No more monkeying around. It's the fall film season.

The studios are breaking out the big guns and the big names looking for a few big hits, CBS News Correspondent Jerry Bowen says.

"It's a tradition to save the good films for the fall and the holiday season," says Kenneth Turan, film critic for the Los Angeles Times and author of "Never Coming To A Theater Near You."

"This year, I think the studios have outdone themselves. They've really packaged a lot of good stuff at the end of the year," Turan says.

Good stuff such as "Brokeback Mountain," director Ang Lee's tale of two cowboys who fall in love starring Heath Ledger and Jake Gyllenhaal. It won the top prize at this month's Venice Film Festival.

"It feels adventurous a little bit for a Hollywood film, even in this day and age," Turan says. "Given that it won in Venice, and the pedigree of everyone involved, that it could be quite good."

There are true life tales this season like "Walk The Line" with Joaquin Phoenix and Reese Witherspoon as country legends Johnny Cash and June Carter.

There's "Capote" with Philip Seymour Hoffman as the eccentric author Truman Capote.

"This really has a very good feeling about it. It really seems like it's going to be an involving film, really, about the nature of writing, the nature of observation, the nature of non-fiction," Turan says.

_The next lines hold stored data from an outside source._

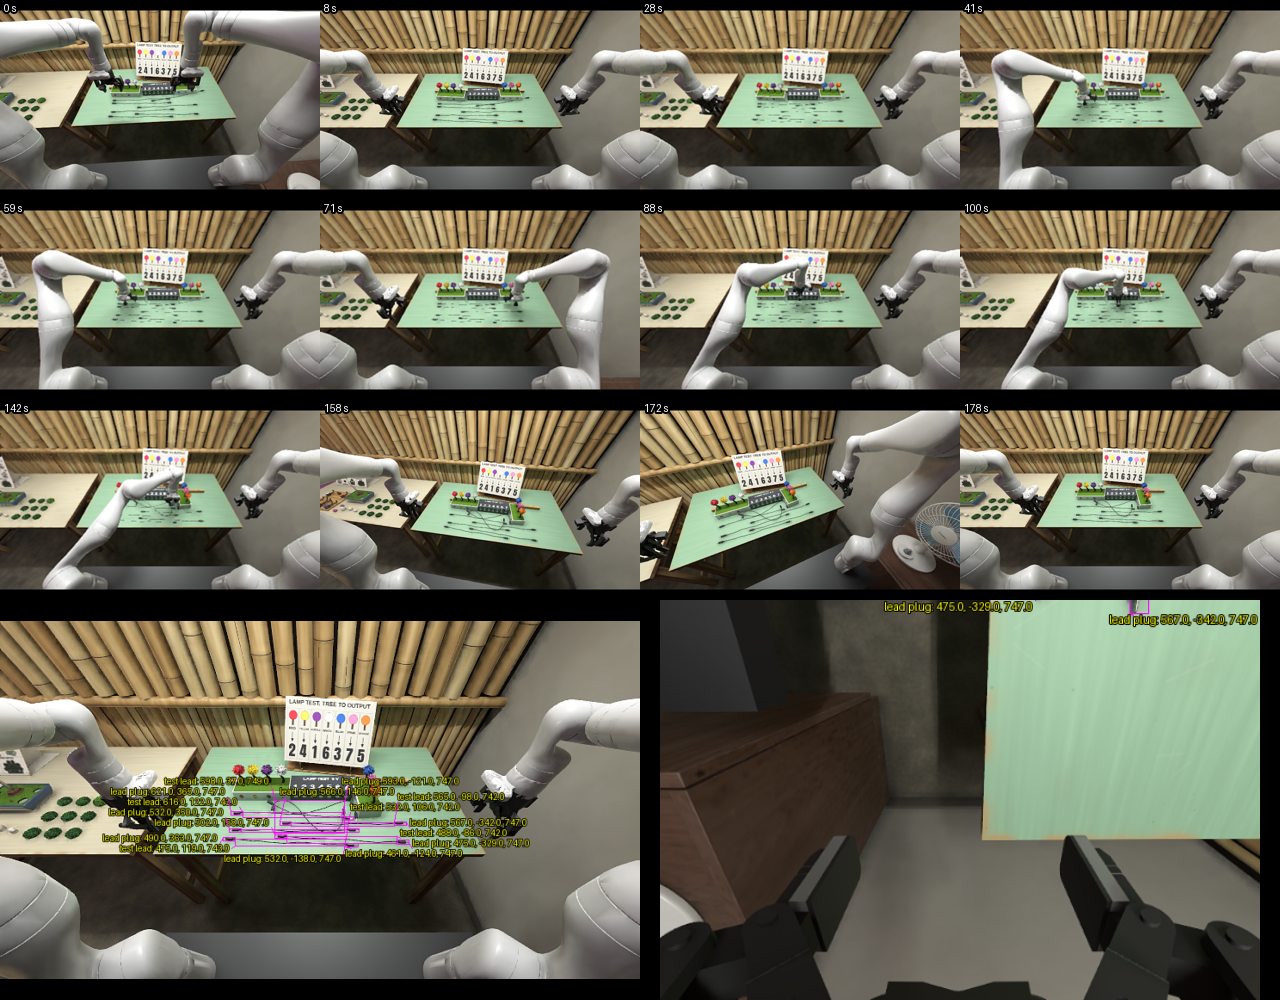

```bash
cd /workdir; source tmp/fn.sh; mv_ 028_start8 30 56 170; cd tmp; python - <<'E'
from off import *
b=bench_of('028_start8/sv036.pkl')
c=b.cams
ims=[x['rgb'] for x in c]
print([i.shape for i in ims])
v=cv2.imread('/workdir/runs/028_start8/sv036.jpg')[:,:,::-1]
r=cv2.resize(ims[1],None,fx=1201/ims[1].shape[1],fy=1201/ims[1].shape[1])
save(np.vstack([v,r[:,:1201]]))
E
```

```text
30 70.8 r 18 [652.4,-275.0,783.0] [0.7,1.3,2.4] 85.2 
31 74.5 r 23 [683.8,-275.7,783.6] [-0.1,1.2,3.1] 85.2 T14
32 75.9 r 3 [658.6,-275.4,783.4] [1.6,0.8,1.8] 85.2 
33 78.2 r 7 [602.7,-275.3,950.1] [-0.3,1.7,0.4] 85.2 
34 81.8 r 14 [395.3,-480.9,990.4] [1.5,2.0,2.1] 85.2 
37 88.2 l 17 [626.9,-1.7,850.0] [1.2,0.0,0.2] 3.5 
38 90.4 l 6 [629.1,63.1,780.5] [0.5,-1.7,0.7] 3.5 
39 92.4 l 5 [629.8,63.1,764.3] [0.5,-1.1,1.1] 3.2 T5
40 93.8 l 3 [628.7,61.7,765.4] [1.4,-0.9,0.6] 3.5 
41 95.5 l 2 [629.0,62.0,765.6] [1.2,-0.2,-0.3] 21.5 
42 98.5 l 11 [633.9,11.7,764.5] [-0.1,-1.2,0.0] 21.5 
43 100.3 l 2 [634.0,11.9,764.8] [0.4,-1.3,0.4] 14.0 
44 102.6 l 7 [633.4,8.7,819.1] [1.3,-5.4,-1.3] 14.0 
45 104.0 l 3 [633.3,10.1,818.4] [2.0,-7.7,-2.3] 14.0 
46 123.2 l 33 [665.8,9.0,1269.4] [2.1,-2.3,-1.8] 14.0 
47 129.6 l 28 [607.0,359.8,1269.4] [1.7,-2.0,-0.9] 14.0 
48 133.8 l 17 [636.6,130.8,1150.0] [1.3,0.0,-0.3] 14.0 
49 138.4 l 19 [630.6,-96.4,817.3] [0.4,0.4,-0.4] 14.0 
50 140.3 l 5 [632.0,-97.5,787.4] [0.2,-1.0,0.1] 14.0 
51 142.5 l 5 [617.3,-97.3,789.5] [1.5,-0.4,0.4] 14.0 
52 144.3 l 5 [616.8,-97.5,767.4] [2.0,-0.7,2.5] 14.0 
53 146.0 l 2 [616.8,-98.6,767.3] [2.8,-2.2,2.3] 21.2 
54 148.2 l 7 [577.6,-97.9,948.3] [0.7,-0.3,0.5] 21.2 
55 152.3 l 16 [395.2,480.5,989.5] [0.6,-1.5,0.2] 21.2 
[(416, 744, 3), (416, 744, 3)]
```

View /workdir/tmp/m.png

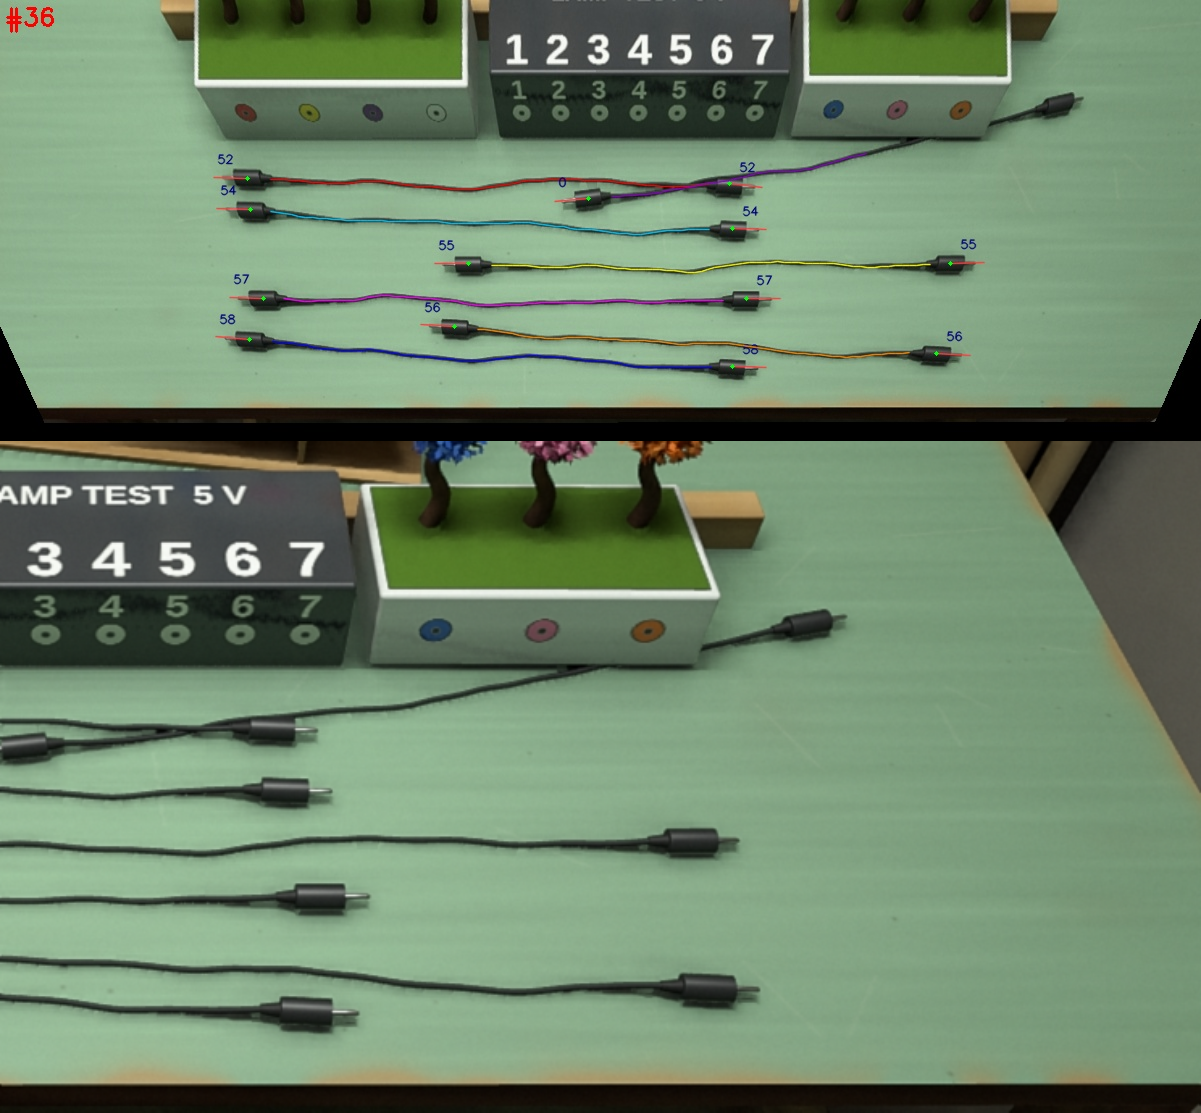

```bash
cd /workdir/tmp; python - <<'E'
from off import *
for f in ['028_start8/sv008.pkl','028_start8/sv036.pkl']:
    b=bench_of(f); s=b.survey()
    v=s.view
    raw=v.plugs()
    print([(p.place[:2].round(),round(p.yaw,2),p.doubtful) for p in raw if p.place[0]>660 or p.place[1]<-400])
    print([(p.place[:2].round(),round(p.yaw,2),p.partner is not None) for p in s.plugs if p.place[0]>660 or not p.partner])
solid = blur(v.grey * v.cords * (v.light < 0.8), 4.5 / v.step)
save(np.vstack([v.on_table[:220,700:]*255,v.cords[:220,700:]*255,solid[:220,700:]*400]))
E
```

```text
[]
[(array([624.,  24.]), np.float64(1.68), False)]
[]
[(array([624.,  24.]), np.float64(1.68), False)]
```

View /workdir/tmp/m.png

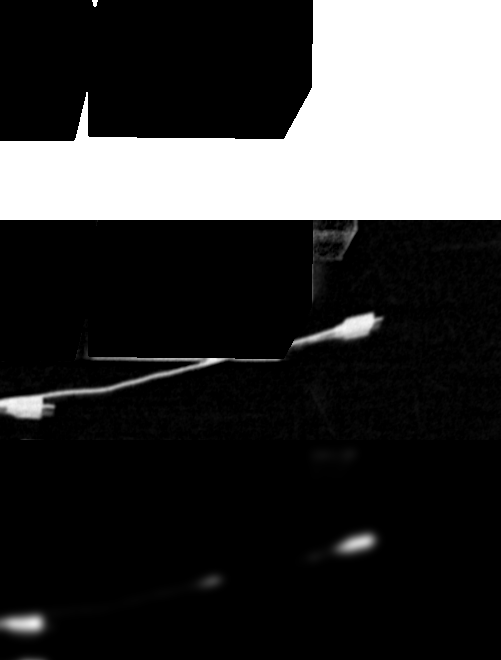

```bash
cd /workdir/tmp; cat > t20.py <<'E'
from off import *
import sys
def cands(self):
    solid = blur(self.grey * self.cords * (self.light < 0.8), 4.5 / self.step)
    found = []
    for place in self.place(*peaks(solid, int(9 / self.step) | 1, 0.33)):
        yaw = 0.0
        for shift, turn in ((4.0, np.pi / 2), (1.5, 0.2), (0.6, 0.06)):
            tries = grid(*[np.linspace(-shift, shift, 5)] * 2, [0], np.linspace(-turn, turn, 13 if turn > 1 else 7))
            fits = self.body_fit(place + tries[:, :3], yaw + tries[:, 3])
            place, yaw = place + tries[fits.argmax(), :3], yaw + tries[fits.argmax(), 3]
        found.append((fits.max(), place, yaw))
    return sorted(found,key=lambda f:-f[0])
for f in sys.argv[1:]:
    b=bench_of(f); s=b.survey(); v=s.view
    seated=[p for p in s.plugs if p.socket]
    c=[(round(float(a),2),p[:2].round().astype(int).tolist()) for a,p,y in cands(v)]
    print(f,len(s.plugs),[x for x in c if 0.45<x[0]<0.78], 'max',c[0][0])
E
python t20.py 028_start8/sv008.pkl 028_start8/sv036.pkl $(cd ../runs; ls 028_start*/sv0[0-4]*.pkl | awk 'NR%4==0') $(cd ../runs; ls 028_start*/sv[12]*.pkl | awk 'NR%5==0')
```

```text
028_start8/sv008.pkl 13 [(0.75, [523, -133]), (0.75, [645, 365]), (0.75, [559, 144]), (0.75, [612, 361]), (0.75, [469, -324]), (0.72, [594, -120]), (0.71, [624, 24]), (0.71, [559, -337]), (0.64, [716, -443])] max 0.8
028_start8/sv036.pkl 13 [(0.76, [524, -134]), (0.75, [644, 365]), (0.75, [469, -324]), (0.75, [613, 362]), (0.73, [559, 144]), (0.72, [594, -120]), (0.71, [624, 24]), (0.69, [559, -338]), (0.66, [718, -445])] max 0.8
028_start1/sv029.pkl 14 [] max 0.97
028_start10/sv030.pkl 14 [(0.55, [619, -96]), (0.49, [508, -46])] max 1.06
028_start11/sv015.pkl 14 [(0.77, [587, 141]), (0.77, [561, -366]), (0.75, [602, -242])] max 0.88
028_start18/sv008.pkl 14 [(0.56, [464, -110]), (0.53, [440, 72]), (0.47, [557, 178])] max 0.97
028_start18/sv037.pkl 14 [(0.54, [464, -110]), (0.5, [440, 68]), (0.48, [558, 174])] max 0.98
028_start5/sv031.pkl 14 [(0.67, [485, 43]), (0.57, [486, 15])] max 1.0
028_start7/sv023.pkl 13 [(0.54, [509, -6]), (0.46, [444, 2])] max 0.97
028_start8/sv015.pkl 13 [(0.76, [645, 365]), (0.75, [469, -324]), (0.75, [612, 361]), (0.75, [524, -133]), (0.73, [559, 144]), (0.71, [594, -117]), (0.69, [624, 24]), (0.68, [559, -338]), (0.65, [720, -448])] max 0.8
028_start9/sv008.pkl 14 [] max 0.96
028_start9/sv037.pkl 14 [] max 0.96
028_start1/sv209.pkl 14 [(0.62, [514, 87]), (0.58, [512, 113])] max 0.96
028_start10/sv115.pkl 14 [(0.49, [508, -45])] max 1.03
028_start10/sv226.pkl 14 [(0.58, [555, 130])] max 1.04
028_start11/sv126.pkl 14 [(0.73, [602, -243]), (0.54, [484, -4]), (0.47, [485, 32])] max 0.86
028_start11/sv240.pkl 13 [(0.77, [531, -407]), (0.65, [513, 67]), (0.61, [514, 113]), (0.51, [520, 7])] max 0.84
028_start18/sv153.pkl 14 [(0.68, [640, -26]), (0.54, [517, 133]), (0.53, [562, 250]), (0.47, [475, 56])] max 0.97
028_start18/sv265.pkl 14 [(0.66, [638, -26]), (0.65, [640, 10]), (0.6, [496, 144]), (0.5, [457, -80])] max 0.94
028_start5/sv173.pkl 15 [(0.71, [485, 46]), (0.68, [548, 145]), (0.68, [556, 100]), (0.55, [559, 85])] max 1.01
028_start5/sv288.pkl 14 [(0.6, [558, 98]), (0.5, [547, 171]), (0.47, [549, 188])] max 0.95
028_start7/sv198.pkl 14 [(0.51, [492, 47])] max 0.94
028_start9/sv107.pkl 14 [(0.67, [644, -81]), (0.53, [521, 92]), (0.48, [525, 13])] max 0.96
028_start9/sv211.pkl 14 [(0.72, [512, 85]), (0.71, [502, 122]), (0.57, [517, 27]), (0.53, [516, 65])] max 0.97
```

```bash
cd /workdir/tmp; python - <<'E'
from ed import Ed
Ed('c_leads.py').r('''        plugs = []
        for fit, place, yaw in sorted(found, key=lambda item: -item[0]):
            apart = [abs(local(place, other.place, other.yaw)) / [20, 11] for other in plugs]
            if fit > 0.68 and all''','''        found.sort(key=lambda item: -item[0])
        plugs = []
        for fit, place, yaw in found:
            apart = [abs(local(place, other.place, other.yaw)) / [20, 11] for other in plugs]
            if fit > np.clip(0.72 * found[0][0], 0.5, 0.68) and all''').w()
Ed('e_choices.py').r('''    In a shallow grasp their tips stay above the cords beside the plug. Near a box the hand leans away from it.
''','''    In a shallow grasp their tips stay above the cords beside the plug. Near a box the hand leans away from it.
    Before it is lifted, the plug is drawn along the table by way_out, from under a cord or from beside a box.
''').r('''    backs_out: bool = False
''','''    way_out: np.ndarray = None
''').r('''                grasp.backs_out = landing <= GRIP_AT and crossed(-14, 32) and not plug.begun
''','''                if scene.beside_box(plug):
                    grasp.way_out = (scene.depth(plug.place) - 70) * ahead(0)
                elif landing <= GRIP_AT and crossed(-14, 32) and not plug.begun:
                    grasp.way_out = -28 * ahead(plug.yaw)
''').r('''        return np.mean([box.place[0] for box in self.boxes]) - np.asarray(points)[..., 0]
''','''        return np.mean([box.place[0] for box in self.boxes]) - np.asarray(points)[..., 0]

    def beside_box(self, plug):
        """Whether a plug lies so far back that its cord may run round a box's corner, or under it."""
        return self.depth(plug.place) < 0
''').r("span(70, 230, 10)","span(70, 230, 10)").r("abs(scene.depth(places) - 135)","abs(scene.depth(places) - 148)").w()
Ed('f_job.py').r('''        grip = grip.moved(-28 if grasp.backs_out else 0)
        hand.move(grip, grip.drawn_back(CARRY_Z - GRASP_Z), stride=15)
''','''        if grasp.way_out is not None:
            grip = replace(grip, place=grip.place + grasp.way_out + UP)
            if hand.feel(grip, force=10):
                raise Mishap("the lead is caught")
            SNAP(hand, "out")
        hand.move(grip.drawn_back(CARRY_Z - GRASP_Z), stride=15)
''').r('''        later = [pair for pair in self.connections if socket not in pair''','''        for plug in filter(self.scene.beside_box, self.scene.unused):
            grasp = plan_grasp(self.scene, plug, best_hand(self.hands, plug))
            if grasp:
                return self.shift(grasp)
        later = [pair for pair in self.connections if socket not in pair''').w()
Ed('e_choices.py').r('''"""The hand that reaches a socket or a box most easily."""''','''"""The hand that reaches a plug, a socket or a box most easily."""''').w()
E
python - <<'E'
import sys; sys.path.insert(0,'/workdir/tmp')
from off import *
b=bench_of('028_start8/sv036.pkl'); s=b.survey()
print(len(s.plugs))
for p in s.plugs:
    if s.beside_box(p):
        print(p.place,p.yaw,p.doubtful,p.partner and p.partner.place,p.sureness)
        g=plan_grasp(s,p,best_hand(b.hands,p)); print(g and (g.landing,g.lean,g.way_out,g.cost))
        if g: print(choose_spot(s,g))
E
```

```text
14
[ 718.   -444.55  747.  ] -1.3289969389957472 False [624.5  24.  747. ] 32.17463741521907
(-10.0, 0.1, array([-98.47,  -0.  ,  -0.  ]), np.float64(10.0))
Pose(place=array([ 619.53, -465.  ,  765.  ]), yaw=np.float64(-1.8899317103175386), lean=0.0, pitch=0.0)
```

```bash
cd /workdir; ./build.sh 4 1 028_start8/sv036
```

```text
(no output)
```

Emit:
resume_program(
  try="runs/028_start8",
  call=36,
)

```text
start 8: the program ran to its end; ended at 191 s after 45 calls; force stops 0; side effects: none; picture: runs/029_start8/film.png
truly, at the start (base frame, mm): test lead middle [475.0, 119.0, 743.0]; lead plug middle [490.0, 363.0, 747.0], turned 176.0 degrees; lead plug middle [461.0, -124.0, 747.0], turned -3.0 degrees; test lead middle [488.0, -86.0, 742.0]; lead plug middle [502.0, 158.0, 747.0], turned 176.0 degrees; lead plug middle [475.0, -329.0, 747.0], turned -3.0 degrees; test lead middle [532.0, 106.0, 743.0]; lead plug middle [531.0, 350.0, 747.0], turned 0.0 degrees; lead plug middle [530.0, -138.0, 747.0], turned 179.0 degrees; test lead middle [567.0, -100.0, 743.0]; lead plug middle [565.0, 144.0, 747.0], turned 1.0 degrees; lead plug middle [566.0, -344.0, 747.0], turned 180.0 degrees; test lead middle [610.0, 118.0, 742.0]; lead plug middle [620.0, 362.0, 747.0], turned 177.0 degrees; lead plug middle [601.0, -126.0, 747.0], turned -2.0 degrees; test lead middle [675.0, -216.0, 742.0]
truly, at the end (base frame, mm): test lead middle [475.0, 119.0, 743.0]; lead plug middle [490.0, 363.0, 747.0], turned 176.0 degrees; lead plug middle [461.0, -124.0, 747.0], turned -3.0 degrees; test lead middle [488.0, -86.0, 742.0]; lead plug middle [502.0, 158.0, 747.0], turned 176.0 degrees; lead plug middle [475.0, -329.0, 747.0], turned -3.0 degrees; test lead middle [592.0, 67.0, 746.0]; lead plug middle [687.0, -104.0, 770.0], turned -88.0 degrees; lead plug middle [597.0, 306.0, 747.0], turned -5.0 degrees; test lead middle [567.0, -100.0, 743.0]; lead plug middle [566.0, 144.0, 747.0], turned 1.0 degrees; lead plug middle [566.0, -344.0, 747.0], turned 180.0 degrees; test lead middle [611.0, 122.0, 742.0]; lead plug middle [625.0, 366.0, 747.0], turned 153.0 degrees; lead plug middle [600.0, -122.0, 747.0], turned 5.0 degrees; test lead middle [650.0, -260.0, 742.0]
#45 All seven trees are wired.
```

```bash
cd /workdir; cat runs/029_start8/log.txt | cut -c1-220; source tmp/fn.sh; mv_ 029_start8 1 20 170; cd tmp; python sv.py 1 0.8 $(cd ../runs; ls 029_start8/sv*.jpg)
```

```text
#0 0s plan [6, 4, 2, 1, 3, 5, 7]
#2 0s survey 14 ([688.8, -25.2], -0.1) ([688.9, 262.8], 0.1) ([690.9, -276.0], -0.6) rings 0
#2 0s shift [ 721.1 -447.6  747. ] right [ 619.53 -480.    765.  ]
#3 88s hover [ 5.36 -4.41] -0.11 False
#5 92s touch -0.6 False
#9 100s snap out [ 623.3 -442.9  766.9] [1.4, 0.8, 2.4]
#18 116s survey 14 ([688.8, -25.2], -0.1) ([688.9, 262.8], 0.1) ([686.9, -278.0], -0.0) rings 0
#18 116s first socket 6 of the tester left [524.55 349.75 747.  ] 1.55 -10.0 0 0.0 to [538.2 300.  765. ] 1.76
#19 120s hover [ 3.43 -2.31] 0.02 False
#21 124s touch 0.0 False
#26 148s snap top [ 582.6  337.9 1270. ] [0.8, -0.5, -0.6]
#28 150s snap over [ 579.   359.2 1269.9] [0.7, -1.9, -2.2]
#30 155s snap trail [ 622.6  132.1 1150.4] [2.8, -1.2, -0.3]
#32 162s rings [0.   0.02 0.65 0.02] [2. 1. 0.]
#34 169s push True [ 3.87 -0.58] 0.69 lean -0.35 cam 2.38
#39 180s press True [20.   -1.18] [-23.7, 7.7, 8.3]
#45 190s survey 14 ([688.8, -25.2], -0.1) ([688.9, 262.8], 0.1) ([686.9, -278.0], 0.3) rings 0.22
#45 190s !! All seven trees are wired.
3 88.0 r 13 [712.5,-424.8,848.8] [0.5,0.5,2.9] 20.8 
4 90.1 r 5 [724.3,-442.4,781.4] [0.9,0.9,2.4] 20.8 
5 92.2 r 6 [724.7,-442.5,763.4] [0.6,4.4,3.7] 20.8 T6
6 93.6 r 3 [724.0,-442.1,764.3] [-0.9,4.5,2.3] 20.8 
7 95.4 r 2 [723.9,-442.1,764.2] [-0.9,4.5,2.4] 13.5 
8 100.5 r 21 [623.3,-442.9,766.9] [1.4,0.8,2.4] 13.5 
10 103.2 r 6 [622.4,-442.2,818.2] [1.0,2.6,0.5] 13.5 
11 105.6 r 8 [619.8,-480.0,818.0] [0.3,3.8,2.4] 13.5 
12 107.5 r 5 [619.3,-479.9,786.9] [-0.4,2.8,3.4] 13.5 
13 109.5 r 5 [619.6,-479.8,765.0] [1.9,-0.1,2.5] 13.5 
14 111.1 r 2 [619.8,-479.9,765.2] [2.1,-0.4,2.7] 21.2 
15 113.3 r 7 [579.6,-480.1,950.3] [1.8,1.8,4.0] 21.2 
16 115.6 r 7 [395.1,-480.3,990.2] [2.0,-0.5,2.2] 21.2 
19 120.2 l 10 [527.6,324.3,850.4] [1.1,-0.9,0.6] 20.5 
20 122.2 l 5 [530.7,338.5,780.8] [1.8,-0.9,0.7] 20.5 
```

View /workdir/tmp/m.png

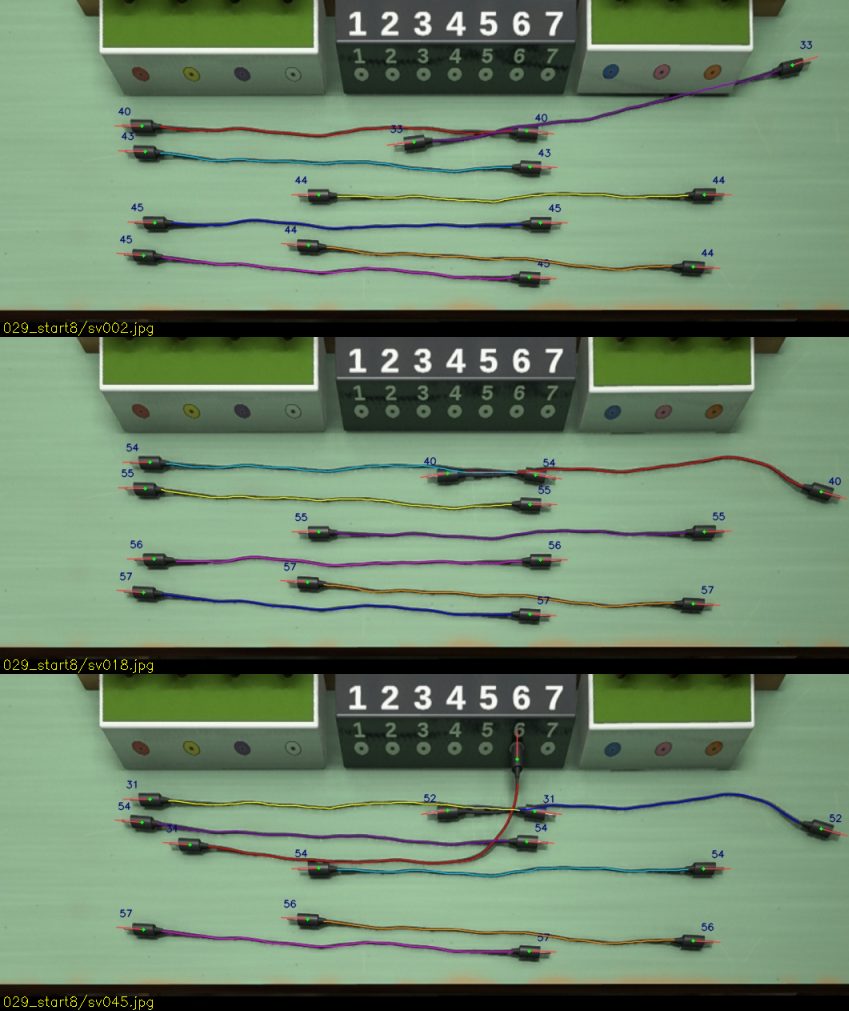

And "Good Night, Good Luck" about CBS's own Edward R. Murrow, who took on Sen. Joseph McCarthy during the height of the red scare.

"I think this film makes news casting really exciting. It's a film that really holds you because it's an enormous dramatic conflict," Turan says.

Broadway is coming to a multiplex near you. Want proof?

There's Gwyneth Paltrow in a version of the Pulitzer Prize-winning play "Proof" about the depressed daughter of a brilliant but mad mathematician.

"This film for sure will get an Oscar nomination for Paltrow," Turan says. "It might even win it for her again. This is a very intensely dramatic film. It's a really agonizing role."

And there's "Rent," the award-winning musical about bohemians living in New York City.

By any measure, this year has not gone well for Hollywood. A slumping box office, few memorable films, even the big blockbusters weren't as big as expected.

For the audience that loves a good movie, the fall season couldn't come soon enough.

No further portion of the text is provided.